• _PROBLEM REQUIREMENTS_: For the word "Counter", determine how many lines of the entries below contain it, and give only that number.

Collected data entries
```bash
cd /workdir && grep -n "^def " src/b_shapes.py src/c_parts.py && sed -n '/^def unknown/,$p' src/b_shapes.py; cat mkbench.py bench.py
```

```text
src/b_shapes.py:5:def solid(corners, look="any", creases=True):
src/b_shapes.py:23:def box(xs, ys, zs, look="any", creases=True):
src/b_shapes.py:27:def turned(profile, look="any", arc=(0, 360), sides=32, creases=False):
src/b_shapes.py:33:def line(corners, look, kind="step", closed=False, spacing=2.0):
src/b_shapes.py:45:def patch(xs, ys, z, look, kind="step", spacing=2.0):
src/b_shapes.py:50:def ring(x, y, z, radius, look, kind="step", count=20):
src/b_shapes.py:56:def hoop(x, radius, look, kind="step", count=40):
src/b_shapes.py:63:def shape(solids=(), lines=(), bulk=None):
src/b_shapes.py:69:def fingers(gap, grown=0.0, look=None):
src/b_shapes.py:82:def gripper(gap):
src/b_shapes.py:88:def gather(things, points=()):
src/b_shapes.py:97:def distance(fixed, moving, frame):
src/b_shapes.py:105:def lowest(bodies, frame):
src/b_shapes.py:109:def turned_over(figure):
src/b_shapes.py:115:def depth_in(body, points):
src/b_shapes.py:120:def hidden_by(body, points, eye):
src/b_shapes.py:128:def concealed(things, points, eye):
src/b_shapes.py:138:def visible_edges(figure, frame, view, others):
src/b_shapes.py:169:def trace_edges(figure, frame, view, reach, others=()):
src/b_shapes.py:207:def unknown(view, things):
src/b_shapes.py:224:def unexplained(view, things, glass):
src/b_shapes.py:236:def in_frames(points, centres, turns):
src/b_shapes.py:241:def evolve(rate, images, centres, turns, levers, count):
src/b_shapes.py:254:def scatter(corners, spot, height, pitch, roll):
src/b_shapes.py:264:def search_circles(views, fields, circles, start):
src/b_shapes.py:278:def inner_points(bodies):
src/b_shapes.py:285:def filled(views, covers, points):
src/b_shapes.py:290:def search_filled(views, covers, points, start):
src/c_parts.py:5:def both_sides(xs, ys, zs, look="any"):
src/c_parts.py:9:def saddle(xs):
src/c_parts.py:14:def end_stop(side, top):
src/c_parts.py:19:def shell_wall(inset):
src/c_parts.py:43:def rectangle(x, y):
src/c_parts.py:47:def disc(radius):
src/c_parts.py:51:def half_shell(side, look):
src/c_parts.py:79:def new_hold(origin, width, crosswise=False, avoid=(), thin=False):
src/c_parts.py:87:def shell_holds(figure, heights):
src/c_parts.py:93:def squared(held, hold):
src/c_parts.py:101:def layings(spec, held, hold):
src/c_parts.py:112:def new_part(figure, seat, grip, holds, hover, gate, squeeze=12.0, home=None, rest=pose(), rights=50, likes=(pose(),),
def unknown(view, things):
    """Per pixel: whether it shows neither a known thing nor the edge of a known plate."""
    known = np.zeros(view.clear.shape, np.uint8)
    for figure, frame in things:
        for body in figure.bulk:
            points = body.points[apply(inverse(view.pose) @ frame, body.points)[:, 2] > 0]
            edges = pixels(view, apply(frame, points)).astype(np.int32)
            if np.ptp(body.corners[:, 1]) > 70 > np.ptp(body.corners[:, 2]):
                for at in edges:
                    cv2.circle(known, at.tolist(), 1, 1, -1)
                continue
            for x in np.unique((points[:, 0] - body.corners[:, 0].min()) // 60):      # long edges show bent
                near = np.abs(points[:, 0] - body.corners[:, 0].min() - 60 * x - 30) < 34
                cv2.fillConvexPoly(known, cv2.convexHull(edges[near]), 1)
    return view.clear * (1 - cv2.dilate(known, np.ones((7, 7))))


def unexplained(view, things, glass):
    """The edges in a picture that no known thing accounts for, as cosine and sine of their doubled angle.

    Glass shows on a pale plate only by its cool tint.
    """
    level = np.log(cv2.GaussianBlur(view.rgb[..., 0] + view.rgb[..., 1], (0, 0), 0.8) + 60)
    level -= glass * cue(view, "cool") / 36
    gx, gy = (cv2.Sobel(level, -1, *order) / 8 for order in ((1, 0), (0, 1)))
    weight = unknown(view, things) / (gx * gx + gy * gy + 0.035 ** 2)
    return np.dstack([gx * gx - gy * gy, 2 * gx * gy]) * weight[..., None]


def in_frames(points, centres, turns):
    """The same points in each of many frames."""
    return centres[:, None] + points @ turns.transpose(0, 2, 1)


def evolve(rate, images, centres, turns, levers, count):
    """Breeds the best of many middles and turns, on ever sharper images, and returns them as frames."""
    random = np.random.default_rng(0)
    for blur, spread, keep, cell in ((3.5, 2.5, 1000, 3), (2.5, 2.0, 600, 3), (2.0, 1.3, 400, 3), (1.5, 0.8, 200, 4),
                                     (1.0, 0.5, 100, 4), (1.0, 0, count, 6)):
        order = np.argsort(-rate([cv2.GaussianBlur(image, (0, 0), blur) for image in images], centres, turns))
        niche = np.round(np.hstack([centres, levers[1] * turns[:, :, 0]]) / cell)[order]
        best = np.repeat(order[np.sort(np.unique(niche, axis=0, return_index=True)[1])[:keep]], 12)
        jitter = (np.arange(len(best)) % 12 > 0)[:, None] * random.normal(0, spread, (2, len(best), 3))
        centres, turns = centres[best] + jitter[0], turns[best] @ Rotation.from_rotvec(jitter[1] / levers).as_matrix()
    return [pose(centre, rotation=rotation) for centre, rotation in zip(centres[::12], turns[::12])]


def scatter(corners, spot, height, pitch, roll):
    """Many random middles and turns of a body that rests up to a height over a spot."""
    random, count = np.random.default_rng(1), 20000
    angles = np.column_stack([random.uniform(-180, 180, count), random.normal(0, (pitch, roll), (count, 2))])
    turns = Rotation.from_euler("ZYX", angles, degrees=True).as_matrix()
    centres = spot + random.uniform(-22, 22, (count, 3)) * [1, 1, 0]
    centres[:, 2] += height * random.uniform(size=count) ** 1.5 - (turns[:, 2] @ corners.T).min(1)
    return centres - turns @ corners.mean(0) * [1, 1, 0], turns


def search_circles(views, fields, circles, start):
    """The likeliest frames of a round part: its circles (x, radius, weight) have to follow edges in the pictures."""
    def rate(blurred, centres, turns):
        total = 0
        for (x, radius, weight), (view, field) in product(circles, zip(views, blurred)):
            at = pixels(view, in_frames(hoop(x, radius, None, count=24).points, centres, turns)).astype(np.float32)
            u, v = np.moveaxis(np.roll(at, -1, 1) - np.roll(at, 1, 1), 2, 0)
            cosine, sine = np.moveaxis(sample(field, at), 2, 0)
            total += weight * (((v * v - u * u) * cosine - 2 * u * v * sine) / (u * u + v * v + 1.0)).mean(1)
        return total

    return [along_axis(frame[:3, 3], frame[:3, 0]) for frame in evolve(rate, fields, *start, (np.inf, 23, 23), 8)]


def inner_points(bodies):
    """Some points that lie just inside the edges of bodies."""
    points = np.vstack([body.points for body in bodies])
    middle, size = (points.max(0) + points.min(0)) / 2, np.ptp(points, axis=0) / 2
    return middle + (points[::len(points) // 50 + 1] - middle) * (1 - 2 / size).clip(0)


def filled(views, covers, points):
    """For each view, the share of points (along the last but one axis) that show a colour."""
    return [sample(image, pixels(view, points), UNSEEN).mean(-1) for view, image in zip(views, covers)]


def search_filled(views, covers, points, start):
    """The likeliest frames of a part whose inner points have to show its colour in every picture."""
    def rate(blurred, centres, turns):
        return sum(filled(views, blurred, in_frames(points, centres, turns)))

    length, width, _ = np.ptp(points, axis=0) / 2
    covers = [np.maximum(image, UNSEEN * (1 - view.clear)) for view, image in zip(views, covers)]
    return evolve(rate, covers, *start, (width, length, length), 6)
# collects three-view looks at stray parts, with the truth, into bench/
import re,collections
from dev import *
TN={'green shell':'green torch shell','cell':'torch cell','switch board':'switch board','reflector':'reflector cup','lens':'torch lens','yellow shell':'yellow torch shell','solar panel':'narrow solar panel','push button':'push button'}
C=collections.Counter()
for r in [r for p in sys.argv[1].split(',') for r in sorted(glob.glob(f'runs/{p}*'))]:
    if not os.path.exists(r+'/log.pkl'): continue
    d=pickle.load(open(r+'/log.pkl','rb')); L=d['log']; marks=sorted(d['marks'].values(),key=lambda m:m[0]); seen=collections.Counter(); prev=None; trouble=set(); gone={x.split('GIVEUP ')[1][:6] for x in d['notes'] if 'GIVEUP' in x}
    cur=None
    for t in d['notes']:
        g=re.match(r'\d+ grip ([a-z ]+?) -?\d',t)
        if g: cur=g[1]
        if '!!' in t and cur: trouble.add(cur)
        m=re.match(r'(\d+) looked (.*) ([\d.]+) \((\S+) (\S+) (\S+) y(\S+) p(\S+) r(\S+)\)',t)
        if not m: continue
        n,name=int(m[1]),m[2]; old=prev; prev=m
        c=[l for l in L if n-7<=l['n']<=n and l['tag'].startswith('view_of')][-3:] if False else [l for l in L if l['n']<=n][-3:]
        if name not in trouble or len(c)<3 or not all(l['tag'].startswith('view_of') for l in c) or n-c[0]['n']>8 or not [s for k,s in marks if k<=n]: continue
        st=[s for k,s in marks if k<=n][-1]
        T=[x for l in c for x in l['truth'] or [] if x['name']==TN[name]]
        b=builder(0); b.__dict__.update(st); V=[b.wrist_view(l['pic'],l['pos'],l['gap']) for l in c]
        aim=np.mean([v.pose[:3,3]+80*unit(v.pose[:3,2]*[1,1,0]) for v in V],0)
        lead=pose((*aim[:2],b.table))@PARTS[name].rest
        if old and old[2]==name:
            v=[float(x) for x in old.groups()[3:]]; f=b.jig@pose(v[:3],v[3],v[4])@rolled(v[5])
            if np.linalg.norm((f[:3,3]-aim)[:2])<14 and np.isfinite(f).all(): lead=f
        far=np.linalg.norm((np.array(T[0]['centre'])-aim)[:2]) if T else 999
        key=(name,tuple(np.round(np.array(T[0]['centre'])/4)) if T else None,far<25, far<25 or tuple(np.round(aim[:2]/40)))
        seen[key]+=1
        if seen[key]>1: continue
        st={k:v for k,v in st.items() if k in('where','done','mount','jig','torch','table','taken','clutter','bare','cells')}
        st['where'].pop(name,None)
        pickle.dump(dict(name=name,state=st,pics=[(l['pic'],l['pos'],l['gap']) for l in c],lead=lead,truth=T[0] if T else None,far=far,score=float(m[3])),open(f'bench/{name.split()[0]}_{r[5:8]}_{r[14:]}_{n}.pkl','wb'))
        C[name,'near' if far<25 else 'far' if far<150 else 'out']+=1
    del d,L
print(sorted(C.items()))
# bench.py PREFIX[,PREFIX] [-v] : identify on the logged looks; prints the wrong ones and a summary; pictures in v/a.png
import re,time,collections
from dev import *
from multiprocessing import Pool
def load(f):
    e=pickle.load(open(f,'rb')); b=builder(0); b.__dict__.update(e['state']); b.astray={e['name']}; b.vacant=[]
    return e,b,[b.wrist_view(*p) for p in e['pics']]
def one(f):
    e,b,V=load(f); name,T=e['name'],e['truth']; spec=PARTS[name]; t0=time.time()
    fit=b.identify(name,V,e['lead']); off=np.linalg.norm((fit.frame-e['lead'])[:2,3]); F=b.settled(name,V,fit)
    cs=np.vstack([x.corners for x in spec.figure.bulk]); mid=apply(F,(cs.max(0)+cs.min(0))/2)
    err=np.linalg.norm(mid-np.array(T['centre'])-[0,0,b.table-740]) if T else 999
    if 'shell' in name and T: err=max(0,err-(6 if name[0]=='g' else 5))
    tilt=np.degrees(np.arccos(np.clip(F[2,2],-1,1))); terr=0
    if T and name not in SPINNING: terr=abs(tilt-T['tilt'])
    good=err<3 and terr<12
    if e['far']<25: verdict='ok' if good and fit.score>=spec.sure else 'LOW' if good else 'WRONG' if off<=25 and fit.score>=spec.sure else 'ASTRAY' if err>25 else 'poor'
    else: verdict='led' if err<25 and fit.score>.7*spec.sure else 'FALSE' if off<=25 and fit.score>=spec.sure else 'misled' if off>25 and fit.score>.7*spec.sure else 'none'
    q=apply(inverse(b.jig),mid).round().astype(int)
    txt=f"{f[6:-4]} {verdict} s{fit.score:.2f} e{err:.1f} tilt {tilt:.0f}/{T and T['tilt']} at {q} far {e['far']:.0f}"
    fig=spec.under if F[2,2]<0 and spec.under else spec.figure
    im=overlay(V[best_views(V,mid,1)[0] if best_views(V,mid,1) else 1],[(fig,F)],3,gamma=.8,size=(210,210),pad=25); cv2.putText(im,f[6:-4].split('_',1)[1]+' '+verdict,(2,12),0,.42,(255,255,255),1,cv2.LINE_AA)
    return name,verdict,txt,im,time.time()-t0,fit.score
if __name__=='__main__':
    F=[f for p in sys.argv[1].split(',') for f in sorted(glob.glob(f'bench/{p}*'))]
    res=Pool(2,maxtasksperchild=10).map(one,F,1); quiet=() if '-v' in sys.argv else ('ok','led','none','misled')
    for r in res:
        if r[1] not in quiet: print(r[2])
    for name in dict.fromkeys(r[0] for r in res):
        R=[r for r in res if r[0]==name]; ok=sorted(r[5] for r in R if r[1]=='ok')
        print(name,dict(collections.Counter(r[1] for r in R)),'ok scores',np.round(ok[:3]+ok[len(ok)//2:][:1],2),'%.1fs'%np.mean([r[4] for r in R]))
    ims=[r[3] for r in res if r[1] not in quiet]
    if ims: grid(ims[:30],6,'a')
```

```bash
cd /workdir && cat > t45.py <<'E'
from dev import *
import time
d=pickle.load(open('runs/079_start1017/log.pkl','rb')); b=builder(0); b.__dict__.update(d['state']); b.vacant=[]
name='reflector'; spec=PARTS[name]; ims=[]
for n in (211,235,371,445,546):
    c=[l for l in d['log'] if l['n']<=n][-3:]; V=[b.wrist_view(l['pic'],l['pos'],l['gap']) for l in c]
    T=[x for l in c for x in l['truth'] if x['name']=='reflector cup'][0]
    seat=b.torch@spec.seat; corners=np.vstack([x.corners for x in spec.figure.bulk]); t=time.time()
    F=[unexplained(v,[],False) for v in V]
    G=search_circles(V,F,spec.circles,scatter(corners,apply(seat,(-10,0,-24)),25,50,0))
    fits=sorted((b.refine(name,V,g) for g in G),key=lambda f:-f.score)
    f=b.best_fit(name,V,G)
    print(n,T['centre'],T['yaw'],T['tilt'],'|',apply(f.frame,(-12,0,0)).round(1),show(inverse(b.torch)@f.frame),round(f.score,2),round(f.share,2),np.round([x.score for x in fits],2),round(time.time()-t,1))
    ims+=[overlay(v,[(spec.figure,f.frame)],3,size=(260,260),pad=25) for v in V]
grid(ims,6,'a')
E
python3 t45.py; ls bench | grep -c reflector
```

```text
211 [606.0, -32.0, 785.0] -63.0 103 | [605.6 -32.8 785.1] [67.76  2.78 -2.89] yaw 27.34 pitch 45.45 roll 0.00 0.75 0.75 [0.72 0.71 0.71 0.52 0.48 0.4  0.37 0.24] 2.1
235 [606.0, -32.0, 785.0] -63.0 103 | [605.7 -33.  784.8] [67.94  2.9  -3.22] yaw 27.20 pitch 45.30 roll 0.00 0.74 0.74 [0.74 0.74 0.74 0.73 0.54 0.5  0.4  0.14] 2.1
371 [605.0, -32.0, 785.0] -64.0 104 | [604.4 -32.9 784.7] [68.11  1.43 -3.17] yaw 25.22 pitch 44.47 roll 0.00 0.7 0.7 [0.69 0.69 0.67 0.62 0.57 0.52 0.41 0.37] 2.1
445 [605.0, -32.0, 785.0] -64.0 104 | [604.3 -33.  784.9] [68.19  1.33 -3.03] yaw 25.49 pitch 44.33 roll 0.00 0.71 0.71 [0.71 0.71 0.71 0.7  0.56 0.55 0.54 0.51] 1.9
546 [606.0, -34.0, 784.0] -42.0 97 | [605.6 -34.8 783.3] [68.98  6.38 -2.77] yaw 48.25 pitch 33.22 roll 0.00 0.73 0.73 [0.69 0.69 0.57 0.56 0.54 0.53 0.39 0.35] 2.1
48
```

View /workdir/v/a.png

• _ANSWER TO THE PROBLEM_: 3